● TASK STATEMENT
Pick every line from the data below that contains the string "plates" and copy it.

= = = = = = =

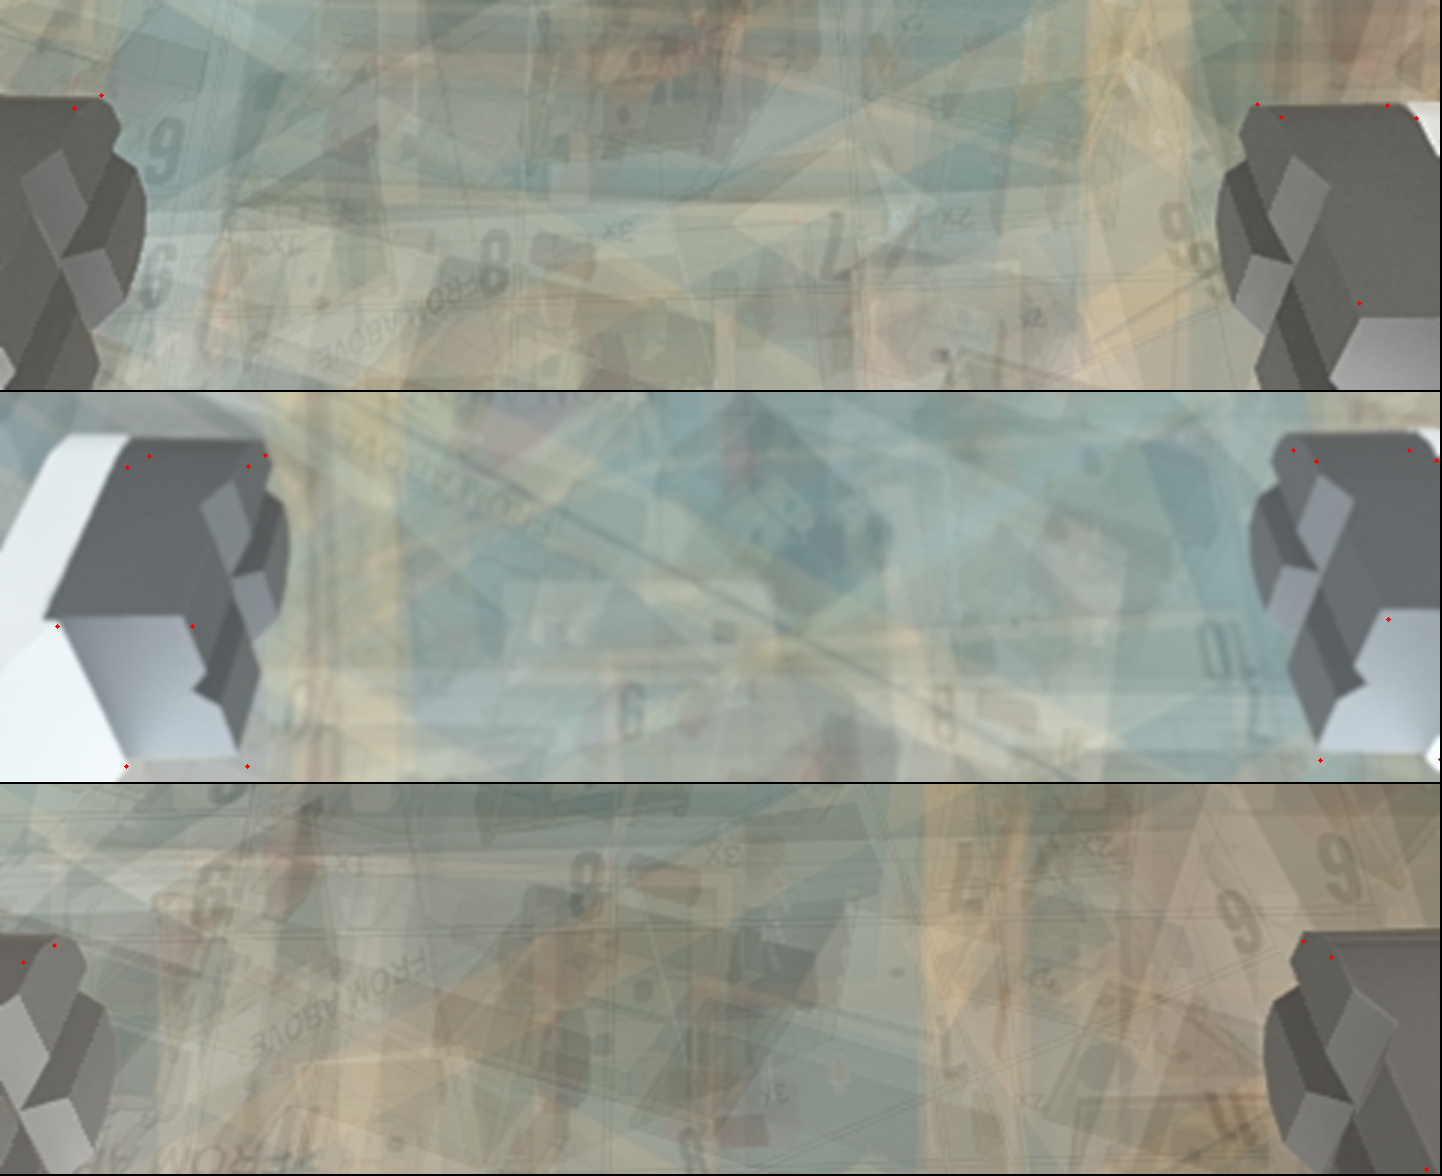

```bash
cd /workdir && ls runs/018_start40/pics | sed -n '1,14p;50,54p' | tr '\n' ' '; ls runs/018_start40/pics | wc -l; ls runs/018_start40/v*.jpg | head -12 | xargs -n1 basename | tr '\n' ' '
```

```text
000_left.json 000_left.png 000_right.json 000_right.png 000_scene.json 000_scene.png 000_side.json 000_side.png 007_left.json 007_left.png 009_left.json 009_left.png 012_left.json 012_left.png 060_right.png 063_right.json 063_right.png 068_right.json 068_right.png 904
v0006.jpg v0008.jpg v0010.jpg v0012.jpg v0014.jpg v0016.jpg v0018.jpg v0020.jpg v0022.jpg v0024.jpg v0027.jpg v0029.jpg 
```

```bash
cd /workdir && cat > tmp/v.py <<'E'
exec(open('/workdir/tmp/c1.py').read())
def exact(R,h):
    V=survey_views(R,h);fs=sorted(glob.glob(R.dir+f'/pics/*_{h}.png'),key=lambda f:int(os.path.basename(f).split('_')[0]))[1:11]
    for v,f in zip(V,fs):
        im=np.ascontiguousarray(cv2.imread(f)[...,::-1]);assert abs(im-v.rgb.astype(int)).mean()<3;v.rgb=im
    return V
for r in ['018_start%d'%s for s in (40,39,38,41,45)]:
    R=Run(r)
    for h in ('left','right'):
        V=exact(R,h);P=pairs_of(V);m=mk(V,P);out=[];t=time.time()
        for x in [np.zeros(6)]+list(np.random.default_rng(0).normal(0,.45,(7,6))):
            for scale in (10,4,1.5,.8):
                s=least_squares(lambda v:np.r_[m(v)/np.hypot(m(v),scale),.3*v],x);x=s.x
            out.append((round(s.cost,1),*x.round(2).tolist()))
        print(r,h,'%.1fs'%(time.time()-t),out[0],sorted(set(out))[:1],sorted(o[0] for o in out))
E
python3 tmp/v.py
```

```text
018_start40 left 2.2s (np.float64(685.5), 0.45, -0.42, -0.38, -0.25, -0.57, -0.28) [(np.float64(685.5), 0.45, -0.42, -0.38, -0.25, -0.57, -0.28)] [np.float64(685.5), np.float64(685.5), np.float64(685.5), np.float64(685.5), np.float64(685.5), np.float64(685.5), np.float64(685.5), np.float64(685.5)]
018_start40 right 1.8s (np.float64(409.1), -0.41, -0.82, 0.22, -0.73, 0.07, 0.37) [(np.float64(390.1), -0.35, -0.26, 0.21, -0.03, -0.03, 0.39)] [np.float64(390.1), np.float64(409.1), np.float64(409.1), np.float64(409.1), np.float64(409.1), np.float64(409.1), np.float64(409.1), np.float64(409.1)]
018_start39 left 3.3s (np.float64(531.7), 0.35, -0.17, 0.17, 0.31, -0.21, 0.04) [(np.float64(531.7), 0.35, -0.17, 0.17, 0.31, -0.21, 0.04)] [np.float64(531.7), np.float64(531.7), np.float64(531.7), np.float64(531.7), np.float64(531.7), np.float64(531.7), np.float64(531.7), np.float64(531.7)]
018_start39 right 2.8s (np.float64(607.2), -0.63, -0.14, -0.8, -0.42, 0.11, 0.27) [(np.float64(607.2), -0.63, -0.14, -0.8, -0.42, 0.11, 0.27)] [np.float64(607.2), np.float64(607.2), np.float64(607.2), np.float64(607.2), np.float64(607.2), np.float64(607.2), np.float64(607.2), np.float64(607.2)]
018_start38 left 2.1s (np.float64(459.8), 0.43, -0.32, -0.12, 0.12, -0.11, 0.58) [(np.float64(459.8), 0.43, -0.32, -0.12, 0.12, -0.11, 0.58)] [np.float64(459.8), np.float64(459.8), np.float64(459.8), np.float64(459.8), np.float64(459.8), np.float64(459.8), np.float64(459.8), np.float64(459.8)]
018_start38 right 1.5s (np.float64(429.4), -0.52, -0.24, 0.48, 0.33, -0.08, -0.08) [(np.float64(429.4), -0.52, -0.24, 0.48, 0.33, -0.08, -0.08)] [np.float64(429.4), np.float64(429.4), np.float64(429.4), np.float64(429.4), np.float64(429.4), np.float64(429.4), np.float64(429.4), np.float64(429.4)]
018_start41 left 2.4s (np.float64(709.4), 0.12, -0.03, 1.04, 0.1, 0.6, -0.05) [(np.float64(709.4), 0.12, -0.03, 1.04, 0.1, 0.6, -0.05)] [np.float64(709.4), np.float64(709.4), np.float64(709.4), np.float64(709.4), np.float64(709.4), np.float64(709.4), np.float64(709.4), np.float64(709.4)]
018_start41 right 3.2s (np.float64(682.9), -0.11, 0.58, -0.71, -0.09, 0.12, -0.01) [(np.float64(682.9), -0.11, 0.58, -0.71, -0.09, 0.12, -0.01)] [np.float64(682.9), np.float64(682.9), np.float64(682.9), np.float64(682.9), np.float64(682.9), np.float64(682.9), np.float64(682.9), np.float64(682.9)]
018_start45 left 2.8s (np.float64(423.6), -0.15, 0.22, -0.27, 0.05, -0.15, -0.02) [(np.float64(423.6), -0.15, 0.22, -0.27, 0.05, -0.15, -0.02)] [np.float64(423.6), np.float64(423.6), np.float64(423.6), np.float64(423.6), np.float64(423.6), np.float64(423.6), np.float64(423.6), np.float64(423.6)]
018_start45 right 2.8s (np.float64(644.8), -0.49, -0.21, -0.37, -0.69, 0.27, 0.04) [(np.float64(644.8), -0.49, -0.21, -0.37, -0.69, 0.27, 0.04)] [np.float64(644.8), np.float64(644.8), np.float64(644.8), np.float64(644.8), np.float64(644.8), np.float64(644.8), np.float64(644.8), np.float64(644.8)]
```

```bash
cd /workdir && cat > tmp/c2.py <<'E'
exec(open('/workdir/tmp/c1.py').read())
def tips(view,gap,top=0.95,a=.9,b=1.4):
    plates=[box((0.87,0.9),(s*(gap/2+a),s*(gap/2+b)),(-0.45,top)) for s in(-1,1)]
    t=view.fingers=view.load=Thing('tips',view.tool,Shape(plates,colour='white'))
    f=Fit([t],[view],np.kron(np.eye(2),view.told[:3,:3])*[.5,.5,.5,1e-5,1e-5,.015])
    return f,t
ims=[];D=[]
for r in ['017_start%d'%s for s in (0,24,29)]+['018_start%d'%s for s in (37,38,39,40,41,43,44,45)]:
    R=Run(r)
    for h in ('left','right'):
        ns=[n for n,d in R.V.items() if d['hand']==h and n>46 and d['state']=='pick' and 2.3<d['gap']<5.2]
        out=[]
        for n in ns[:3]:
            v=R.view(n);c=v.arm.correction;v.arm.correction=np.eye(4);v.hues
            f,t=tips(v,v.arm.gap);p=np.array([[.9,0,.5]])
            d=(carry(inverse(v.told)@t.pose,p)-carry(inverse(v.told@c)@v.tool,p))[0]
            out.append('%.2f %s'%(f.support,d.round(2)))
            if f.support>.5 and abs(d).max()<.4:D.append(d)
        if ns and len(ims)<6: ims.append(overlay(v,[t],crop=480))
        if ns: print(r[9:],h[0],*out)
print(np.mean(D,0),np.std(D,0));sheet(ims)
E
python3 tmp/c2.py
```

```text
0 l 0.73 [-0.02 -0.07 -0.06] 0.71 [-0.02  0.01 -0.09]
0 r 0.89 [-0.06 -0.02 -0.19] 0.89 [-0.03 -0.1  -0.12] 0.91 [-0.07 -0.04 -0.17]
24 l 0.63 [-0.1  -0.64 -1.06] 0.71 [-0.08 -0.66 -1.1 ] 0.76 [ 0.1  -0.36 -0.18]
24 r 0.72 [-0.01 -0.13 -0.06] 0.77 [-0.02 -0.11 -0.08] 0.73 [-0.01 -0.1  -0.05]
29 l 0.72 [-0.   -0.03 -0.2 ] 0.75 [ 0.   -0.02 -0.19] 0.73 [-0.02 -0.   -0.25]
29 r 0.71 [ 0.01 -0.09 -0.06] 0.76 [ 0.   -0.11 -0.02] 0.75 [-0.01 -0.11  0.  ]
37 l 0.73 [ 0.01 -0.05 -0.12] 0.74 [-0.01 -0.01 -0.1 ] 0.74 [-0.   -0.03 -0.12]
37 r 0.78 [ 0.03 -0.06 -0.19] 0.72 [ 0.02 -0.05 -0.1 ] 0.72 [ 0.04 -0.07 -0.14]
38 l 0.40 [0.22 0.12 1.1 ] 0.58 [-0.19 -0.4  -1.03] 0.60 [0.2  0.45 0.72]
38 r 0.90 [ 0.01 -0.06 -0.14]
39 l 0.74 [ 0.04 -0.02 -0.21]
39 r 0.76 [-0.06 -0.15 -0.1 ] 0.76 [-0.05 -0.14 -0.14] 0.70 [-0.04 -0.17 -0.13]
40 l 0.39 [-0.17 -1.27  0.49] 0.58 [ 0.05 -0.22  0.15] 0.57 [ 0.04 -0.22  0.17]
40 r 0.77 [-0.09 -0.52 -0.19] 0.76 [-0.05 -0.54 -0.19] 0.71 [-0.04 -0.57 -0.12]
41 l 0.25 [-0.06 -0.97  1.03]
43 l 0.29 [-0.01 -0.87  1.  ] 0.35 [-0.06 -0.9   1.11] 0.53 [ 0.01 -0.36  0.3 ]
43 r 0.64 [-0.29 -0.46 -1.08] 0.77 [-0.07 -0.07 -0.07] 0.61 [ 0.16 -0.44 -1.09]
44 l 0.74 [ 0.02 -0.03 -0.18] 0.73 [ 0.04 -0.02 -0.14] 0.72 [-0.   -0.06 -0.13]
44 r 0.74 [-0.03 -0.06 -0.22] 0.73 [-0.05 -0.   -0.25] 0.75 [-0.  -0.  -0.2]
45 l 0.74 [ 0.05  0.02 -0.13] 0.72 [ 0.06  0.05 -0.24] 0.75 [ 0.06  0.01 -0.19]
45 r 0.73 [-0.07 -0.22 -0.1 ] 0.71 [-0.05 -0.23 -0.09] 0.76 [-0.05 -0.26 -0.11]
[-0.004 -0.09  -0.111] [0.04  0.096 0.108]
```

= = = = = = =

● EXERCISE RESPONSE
    plates=[box((0.87,0.9),(s*(gap/2+a),s*(gap/2+b)),(-0.45,top)) for s in(-1,1)]
    t=view.fingers=view.load=Thing('tips',view.tool,Shape(plates,colour='white'))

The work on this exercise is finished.